On Wed, Feb 04, 2009 at 04:42:05PM +0000, Chris.Ellis@shropshire.gov.uk wrote:

If you want to be really secure, use both a md5 and sha1 hash, snice it
has been proved you can generate hash collisions so you could use:

insert into auth (user_id, salt, password) values
(1,'blah',md5('blah' || 'test') || sha1('blah' || 'test')) ;

That sounds like a really *bad* idea to me; you've just given an
attacker two choices, MD5 is currently easier to attack than SHA1 but
that may change. If an attacker can find a password that hashes to the
same thing using one hash there's a reasonable chance it'll hash to the
same thing using the other and they will have broken your scheme (they
have 16 and 20 octets of state respectively, more than most passwords).

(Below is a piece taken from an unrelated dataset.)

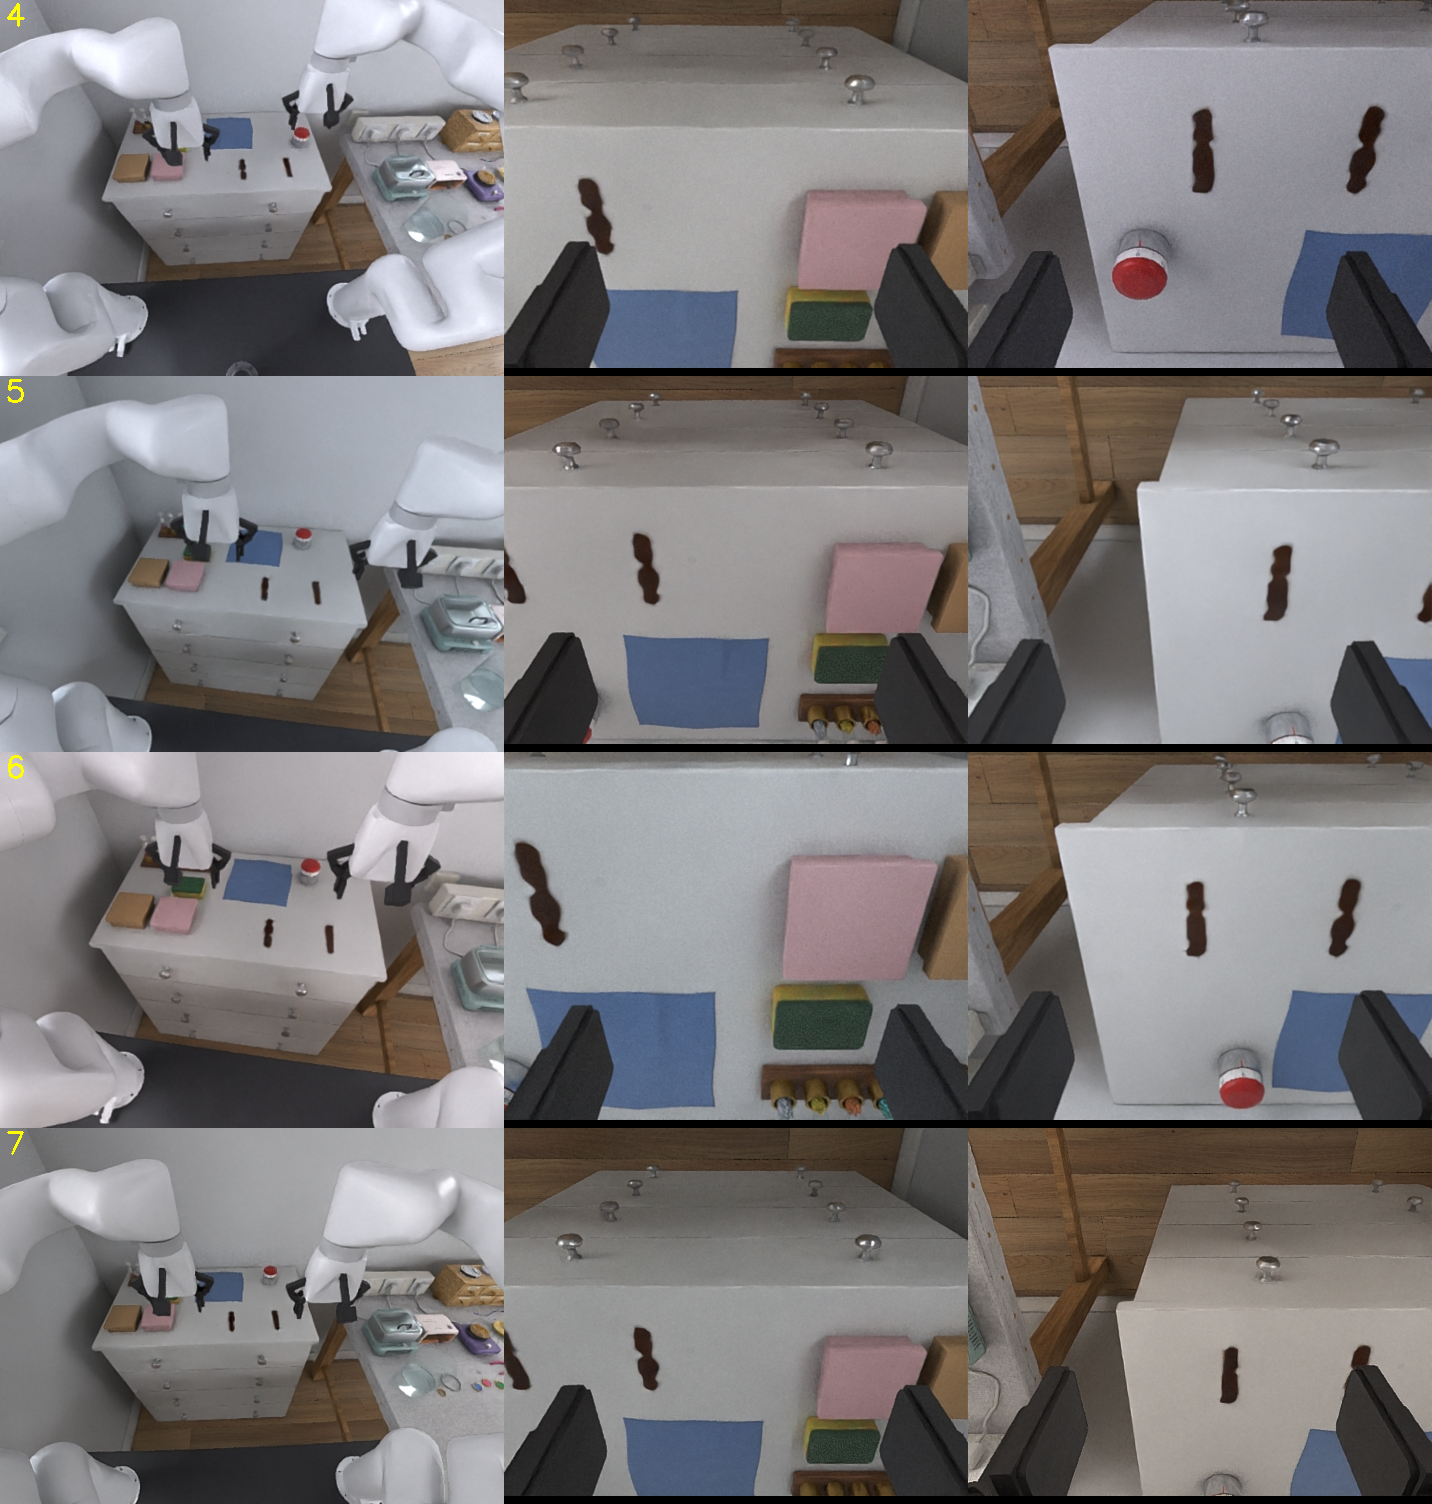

It would be much better just to use a stronger hash function to start
with.

--
Sam http://samason.me.uk/

#17Adam Rich
adam.r@sbcglobal.net
In reply to: Sam Mason (#13)
Re: ramblings about password exposure (WAS: field with Password)

On Wed, Feb 04, 2009 at 09:34:56AM -0500, Raymond C. Rodgers wrote:

You don't need to depend on an external library for this

functionality;

it's built right into Postgres. Personally, in my own apps I write in
PHP, I use a combination of sha1 and md5 to hash user passwords,
without depending on Postgres to do the hashing, but the effect is
basically the same.

Doing the hashing outside PG would reduce the chance of the password
being exposed, either accidentally by, say, turning on statement
logging, or maliciously. A general rule with passwords is to throw
away
any copy of a plain text password as quickly as possible, sending the
password over to another process would go against this.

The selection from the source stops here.